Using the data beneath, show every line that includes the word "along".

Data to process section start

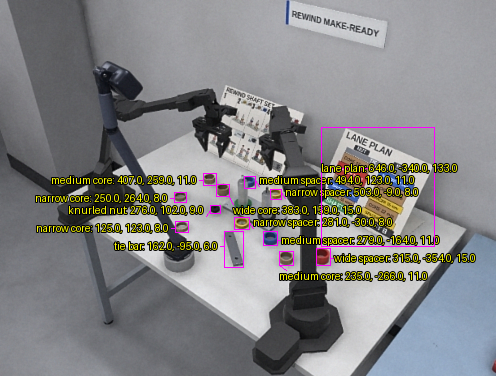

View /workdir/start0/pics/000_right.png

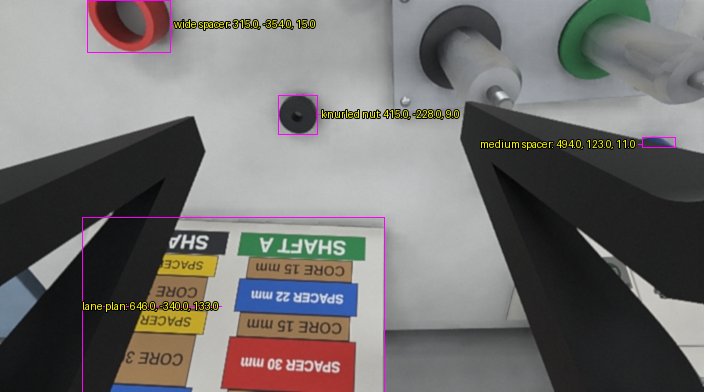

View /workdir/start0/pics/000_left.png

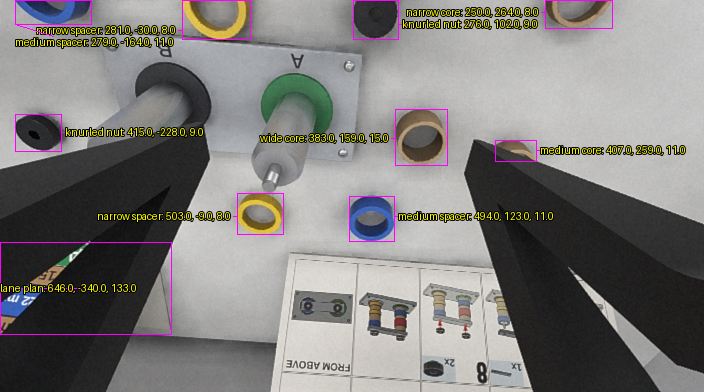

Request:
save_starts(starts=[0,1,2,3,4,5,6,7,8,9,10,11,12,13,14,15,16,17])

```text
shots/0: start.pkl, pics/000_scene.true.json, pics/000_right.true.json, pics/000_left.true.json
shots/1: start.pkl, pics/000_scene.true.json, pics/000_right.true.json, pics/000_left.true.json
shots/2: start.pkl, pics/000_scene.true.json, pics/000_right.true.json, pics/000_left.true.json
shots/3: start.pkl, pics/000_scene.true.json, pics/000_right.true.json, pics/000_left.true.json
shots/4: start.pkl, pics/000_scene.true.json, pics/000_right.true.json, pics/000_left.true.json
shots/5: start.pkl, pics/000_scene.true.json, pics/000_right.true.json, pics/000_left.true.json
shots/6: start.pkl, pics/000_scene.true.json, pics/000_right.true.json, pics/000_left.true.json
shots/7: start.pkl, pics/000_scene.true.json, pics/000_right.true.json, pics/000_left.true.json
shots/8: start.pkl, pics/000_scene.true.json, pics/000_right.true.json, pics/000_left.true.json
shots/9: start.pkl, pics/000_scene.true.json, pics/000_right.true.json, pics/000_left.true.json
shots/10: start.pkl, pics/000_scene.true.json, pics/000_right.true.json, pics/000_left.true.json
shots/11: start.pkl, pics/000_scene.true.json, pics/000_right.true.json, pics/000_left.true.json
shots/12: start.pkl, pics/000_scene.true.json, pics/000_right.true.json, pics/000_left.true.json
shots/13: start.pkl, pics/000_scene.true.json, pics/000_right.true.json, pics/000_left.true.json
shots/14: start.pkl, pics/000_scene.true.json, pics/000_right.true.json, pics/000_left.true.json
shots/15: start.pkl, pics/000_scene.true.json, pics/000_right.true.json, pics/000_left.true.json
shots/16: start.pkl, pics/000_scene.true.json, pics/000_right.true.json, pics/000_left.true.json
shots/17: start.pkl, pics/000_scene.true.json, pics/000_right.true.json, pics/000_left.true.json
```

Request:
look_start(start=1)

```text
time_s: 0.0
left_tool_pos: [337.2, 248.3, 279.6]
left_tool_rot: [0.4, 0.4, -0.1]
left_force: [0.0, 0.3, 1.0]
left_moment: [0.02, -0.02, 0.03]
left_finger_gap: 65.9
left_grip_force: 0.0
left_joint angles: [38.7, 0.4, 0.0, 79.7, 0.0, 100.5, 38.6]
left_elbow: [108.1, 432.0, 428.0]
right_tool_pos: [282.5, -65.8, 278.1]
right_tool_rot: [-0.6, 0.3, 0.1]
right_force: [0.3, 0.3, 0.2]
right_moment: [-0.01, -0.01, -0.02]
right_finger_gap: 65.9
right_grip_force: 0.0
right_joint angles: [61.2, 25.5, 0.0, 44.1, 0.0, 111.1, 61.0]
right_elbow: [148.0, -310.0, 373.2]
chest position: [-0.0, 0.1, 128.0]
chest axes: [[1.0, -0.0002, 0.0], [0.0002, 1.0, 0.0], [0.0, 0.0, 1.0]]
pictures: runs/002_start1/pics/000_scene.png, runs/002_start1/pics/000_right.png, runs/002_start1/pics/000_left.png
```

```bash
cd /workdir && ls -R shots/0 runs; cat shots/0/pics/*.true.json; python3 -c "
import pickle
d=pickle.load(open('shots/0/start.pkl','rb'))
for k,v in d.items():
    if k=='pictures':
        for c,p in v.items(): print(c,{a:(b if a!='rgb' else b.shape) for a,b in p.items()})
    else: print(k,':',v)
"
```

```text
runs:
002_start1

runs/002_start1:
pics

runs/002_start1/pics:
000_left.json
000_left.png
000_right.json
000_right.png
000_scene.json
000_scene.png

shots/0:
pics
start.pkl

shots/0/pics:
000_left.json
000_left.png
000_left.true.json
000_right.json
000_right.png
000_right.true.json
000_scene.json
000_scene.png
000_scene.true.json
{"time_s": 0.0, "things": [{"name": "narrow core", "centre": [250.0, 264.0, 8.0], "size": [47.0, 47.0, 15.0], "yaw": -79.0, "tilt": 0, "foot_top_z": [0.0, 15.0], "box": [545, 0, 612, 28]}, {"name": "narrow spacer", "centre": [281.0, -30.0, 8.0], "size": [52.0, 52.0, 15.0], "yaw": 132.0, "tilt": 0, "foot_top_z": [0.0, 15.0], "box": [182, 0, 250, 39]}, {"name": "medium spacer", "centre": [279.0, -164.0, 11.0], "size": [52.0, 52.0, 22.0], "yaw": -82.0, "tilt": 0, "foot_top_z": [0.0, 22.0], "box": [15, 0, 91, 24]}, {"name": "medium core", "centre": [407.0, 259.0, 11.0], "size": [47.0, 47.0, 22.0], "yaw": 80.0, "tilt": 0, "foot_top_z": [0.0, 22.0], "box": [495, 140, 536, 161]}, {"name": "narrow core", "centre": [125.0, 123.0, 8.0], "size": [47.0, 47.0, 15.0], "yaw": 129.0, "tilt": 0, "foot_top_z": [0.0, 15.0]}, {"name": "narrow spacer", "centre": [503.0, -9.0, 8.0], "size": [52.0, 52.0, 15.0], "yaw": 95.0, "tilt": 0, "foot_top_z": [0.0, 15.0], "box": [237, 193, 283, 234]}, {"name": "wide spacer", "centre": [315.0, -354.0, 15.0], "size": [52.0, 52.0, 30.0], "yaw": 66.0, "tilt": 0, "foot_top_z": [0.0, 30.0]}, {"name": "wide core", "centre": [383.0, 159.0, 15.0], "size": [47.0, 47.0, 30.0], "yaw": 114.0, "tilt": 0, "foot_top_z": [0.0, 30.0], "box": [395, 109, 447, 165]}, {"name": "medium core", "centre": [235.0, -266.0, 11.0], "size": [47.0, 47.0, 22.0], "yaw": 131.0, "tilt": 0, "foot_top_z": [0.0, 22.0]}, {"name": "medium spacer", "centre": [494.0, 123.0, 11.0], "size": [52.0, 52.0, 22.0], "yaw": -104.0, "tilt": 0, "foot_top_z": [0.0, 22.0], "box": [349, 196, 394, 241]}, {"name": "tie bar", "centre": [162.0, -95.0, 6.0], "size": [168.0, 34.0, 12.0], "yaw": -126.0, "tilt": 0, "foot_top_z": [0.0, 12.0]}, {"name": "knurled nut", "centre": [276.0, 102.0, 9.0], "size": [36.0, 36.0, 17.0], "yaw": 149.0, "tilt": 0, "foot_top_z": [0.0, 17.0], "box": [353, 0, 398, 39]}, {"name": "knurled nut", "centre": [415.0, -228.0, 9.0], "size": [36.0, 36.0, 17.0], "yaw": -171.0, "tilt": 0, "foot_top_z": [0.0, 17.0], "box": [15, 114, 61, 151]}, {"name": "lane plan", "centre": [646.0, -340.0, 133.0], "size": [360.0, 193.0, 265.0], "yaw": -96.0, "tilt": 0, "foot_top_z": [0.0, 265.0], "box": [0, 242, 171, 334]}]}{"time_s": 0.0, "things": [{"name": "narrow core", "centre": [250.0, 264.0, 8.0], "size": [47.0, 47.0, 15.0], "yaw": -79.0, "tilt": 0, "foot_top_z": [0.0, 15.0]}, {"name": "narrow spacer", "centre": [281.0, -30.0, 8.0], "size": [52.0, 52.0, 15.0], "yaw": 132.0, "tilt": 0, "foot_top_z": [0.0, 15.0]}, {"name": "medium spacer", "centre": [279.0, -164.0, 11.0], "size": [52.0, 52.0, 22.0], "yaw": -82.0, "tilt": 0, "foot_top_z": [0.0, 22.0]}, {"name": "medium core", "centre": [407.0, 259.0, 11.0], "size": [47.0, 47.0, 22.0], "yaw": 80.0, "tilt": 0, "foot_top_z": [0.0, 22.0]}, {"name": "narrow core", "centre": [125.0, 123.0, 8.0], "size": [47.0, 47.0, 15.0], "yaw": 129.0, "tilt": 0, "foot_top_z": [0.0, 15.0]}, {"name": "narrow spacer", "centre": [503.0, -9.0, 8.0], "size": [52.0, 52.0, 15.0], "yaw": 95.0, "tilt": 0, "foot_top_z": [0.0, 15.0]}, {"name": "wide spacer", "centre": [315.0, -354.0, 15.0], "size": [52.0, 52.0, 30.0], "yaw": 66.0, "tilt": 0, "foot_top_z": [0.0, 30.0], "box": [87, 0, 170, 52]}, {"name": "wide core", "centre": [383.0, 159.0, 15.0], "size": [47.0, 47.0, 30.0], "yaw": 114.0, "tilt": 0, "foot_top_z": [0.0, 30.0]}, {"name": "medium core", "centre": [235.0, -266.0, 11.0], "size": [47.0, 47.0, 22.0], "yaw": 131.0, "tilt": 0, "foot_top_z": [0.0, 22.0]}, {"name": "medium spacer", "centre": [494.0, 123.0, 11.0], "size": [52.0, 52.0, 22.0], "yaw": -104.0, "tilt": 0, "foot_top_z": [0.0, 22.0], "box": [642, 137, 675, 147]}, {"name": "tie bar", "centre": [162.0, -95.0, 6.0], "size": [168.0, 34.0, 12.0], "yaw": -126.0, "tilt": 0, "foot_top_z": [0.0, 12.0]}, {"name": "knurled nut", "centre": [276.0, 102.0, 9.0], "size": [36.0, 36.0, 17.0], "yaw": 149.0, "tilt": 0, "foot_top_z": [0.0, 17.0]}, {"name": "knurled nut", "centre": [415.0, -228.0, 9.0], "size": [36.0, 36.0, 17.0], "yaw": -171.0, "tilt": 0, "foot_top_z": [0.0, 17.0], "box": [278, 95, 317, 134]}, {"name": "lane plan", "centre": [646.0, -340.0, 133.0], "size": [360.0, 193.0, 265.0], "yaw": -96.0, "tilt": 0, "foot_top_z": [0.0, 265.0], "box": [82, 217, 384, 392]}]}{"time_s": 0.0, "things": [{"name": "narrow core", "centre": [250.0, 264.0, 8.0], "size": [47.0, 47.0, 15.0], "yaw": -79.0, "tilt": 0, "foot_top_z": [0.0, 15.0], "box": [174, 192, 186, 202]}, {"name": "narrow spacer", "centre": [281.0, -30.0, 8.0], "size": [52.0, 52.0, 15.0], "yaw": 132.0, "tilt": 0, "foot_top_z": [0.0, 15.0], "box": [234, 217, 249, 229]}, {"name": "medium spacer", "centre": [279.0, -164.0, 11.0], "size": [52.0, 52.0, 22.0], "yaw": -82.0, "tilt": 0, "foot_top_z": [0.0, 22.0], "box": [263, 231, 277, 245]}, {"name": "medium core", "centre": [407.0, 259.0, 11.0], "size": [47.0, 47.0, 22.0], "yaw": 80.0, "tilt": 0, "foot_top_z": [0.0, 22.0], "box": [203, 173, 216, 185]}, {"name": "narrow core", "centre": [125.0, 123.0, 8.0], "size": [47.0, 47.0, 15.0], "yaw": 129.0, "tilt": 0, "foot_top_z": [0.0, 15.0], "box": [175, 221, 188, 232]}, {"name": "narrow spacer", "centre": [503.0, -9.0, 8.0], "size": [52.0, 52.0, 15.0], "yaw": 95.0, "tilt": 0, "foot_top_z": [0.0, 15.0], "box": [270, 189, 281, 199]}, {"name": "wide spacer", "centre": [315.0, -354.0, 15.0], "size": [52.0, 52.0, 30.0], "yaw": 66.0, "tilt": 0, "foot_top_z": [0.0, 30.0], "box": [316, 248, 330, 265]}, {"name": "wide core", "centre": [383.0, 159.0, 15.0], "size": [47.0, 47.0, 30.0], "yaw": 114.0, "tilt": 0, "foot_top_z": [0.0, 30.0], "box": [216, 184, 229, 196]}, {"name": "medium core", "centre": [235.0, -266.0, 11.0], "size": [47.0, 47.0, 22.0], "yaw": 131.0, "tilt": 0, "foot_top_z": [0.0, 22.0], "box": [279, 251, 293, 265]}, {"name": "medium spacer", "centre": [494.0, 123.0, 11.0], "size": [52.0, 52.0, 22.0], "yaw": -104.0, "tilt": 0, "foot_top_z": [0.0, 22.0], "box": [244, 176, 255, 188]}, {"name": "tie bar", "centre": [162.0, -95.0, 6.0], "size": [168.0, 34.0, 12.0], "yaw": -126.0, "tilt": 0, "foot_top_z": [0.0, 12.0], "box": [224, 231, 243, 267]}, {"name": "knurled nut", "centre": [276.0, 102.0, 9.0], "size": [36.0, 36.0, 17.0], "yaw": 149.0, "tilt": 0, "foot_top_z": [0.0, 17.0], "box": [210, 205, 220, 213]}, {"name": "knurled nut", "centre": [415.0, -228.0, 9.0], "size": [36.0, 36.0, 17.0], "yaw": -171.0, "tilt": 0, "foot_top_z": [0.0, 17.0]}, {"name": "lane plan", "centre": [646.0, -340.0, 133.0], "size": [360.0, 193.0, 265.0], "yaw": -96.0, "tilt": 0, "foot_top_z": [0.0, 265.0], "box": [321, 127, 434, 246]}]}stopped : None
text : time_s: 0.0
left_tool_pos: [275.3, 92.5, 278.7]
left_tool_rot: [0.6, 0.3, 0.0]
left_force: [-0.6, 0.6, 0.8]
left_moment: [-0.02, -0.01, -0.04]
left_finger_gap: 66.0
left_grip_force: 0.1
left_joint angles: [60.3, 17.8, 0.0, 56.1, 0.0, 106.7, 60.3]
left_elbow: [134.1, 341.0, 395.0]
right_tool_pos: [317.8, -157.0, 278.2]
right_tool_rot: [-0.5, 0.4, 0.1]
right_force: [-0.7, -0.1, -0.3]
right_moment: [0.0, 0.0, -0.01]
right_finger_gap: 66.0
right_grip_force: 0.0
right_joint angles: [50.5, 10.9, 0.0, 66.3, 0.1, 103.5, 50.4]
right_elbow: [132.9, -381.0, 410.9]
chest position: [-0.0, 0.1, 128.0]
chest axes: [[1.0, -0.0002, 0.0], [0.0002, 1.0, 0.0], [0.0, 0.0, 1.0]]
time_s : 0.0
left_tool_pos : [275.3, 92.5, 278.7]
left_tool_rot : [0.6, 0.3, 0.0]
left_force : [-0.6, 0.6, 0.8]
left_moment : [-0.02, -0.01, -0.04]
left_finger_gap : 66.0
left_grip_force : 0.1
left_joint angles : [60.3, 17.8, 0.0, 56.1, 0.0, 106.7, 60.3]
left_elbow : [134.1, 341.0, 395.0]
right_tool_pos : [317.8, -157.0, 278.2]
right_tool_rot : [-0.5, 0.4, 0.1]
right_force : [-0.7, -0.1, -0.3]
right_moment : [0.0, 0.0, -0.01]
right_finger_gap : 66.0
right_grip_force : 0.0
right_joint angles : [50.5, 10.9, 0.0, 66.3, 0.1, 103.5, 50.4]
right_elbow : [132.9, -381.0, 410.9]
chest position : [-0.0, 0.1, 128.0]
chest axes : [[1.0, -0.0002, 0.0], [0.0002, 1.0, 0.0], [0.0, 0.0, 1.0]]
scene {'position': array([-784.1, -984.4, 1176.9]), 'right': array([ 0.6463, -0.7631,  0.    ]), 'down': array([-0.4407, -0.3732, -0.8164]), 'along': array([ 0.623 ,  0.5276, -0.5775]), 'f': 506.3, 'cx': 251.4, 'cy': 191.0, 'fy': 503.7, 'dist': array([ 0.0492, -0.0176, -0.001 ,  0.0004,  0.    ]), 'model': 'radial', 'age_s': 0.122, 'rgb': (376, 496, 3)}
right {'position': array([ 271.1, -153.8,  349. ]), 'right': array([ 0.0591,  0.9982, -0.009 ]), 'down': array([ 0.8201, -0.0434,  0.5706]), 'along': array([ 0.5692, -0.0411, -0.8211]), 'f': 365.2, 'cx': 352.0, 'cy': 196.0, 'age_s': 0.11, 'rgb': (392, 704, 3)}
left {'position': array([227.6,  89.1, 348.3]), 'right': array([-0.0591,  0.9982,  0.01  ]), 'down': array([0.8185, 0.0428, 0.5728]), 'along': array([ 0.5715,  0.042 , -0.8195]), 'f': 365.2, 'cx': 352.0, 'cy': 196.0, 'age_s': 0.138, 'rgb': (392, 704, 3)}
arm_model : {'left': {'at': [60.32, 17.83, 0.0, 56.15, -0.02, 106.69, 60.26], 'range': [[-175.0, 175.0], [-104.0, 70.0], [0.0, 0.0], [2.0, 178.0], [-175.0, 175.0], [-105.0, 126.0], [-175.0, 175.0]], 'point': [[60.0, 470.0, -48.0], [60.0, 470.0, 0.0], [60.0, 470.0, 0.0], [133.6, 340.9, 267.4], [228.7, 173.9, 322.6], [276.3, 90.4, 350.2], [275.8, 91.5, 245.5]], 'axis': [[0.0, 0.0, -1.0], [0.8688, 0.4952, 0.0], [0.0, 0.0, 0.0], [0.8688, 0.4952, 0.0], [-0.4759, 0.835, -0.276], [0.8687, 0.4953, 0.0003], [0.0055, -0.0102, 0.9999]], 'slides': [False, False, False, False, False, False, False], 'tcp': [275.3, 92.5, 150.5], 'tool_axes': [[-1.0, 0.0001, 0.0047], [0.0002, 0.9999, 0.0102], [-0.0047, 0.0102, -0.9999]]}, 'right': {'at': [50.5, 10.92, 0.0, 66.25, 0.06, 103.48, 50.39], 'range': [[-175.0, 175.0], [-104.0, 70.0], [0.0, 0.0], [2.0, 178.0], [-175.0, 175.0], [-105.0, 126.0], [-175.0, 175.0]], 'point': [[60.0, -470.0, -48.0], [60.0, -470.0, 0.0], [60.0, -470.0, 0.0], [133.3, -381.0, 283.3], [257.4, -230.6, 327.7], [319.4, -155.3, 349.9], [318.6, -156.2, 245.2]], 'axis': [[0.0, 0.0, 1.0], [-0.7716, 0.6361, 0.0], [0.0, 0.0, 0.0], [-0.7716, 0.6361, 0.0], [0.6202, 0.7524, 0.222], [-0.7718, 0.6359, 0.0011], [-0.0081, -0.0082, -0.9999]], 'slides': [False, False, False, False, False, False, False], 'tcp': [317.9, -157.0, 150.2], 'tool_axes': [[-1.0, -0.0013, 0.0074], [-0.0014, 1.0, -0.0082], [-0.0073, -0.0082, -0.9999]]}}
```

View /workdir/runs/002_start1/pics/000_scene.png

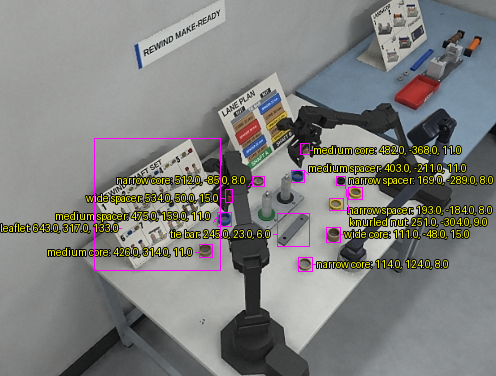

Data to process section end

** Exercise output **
scene {'position': array([-784.1, -984.4, 1176.9]), 'right': array([ 0.6463, -0.7631,  0.    ]), 'down': array([-0.4407, -0.3732, -0.8164]), 'along': array([ 0.623 ,  0.5276, -0.5775]), 'f': 506.3, 'cx': 251.4, 'cy': 191.0, 'fy': 503.7, 'dist': array([ 0.0492, -0.0176, -0.001 ,  0.0004,  0.    ]), 'model': 'radial', 'age_s': 0.122, 'rgb': (376, 496, 3)}
right {'position': array([ 271.1, -153.8,  349. ]), 'right': array([ 0.0591,  0.9982, -0.009 ]), 'down': array([ 0.8201, -0.0434,  0.5706]), 'along': array([ 0.5692, -0.0411, -0.8211]), 'f': 365.2, 'cx': 352.0, 'cy': 196.0, 'age_s': 0.11, 'rgb': (392, 704, 3)}
left {'position': array([227.6,  89.1, 348.3]), 'right': array([-0.0591,  0.9982,  0.01  ]), 'down': array([0.8185, 0.0428, 0.5728]), 'along': array([ 0.5715,  0.042 , -0.8195]), 'f': 365.2, 'cx': 352.0, 'cy': 196.0, 'age_s': 0.138, 'rgb': (392, 704, 3)}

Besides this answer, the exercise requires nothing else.